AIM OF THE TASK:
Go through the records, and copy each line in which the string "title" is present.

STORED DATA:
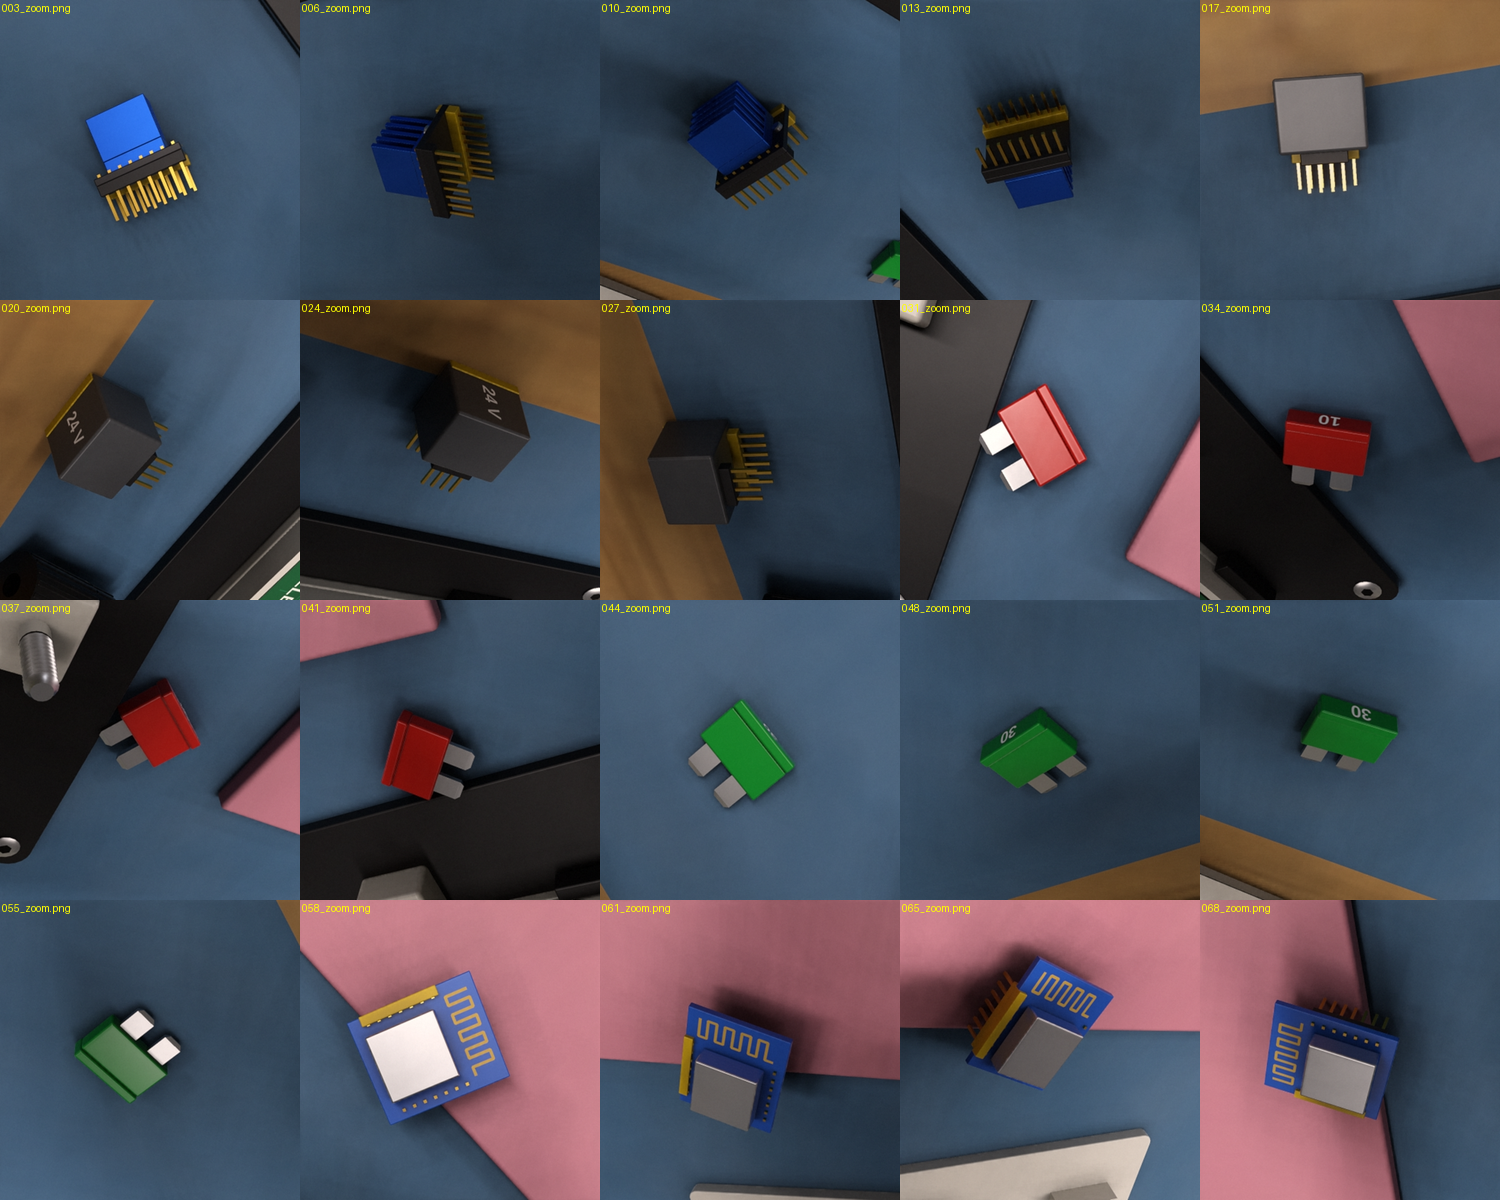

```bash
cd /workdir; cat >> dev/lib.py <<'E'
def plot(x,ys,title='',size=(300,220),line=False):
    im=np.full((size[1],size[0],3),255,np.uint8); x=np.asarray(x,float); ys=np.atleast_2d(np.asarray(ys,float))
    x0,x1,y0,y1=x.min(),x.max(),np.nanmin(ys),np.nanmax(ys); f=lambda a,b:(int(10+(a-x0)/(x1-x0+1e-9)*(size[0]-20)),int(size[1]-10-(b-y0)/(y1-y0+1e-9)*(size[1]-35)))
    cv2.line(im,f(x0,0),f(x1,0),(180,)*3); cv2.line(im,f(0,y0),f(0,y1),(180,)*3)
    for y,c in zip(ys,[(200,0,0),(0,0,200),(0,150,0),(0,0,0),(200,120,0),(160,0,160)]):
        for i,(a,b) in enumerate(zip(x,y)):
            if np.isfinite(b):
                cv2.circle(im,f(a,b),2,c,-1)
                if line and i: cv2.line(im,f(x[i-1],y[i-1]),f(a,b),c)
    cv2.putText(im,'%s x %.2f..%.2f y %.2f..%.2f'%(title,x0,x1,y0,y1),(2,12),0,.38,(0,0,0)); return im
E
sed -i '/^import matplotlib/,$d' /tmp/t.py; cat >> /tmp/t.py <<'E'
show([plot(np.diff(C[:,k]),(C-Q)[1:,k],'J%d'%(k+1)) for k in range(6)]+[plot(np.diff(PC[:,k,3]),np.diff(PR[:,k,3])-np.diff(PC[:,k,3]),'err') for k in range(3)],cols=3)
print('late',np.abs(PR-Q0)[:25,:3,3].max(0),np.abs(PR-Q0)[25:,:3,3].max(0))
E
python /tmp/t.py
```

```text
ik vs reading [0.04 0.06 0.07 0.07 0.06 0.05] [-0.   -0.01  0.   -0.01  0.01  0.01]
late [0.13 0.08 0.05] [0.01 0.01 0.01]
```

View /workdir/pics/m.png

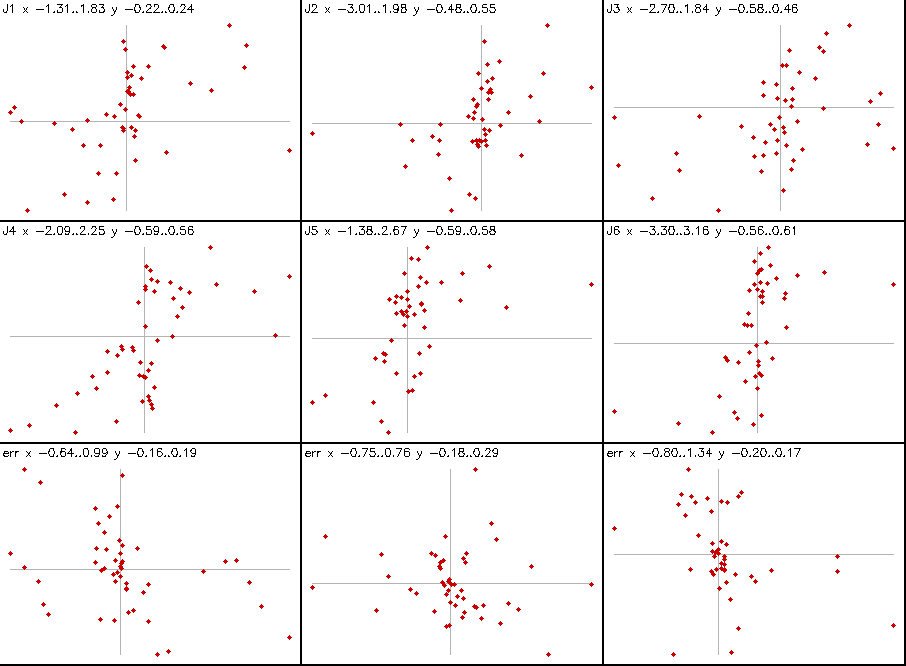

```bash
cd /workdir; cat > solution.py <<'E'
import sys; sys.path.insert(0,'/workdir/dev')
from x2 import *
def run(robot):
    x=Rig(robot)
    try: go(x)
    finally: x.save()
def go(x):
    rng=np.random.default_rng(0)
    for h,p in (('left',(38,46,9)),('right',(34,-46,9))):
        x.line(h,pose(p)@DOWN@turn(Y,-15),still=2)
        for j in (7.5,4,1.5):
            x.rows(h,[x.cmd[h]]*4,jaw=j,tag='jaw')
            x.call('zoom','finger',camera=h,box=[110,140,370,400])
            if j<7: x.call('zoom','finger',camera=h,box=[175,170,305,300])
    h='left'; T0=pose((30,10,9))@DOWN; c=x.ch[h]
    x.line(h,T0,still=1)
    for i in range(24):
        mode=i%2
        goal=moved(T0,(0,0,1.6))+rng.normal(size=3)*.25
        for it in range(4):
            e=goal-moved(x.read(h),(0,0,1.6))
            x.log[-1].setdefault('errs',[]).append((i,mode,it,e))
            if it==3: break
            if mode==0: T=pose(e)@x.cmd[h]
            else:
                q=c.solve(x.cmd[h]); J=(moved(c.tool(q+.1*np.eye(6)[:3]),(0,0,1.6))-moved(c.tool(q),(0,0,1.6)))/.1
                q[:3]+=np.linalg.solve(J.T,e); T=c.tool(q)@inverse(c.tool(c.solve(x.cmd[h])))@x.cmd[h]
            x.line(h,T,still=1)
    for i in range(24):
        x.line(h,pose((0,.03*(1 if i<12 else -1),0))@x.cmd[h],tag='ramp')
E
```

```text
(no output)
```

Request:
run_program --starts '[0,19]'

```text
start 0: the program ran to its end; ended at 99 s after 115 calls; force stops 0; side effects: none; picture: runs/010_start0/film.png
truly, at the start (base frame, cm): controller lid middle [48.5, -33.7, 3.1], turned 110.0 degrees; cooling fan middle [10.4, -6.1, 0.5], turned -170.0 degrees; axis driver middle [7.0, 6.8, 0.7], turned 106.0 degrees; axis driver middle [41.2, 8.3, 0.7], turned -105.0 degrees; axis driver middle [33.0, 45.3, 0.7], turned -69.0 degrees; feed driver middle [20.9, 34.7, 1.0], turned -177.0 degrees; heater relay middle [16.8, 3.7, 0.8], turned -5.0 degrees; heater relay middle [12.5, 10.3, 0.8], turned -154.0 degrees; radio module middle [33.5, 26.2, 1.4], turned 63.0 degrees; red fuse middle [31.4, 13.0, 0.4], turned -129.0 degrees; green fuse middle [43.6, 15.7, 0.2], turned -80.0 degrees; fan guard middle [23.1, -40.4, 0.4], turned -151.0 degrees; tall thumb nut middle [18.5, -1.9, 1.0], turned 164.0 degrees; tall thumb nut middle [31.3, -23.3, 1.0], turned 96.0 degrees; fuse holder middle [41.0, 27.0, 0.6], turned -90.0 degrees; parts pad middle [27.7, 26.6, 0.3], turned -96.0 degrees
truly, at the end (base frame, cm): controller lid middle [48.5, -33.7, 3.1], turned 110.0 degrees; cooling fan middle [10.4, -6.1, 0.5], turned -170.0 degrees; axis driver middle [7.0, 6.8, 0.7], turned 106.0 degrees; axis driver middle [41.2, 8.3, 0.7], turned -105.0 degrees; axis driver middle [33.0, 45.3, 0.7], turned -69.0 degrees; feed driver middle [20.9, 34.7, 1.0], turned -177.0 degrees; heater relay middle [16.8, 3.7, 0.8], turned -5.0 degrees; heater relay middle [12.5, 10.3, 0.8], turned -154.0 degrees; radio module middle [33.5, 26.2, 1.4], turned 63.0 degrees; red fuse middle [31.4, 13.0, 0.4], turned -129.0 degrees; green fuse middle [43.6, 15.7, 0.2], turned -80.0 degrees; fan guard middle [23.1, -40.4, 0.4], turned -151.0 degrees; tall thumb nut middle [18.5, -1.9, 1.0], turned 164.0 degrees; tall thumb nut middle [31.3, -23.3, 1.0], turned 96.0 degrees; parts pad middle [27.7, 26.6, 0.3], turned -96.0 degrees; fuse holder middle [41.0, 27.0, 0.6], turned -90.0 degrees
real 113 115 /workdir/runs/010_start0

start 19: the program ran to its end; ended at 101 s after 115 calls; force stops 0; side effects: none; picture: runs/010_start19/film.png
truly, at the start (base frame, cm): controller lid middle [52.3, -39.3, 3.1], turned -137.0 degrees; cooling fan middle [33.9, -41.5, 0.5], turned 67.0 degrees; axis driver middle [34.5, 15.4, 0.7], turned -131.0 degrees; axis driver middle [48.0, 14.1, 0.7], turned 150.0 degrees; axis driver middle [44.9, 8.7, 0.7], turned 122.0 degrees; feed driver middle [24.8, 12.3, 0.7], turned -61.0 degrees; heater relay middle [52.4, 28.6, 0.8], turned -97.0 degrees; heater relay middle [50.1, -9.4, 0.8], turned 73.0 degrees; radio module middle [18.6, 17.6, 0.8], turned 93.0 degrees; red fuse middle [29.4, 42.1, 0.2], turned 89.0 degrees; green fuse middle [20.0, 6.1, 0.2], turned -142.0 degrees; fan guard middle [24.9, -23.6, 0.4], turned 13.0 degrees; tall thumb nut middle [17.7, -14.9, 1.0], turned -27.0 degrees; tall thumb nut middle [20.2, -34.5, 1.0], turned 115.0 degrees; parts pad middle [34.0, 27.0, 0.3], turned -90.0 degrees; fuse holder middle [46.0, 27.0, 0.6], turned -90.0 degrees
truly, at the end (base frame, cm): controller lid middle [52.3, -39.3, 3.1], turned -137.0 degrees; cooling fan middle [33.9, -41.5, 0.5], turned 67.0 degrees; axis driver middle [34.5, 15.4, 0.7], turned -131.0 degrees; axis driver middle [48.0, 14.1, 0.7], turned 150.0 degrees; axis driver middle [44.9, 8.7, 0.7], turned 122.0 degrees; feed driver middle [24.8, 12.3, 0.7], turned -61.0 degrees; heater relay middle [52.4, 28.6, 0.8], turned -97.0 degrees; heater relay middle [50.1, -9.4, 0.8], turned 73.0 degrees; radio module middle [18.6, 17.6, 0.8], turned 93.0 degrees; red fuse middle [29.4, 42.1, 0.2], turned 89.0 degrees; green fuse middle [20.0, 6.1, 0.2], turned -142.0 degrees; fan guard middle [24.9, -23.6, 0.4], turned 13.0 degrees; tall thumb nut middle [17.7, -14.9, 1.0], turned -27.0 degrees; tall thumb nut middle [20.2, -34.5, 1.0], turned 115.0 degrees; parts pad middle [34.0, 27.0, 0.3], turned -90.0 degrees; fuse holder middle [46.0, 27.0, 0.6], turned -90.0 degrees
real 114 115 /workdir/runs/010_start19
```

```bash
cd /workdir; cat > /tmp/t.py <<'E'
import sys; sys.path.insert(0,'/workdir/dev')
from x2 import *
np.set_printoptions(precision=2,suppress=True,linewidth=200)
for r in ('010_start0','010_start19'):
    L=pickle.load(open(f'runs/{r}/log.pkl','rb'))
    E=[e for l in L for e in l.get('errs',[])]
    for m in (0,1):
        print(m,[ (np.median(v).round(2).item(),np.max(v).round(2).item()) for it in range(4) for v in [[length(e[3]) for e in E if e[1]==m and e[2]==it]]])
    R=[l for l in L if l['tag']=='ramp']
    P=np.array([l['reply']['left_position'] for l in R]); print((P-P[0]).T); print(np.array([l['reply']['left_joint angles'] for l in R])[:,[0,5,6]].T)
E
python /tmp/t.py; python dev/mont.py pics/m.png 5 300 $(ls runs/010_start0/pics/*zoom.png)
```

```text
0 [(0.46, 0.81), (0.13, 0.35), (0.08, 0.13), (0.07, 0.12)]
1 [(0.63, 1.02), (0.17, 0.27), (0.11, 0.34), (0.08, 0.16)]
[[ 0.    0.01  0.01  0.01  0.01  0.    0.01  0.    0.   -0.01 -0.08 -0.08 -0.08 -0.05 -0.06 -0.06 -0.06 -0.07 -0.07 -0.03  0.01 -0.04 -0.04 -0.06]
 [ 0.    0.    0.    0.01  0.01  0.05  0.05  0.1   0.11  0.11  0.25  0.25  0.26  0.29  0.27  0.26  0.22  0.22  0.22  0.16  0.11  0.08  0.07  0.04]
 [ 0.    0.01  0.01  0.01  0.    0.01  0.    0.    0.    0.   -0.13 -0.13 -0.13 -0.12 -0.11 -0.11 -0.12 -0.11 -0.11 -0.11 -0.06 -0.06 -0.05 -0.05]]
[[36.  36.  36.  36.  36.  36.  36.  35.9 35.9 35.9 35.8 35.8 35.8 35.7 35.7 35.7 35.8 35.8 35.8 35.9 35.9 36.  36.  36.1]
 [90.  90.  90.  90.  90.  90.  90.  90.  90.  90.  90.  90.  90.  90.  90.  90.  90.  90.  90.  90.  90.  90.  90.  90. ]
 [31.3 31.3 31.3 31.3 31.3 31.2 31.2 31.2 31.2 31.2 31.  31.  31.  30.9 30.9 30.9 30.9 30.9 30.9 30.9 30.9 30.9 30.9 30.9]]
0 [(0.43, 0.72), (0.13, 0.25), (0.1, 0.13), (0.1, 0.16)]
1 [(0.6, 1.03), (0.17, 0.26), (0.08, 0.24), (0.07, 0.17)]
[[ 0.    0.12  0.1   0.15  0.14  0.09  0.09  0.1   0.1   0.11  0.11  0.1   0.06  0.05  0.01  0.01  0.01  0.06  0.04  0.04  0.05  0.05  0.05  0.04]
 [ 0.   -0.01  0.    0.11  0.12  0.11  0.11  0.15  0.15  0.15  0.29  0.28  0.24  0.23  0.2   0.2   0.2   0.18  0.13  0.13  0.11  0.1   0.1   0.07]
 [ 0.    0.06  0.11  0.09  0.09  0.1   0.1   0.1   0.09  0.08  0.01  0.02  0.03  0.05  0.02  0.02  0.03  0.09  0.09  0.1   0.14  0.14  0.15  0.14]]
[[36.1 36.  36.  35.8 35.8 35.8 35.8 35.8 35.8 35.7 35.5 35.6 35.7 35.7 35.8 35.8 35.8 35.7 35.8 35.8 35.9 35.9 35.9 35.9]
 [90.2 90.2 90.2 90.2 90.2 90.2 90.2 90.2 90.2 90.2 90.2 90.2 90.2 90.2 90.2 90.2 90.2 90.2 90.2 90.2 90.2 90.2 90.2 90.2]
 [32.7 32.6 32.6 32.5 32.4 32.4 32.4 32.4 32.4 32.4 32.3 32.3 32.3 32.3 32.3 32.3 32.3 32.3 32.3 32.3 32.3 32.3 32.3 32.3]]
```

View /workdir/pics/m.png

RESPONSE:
def plot(x,ys,title='',size=(300,220),line=False):
    cv2.putText(im,'%s x %.2f..%.2f y %.2f..%.2f'%(title,x0,x1,y0,y1),(2,12),0,.38,(0,0,0)); return im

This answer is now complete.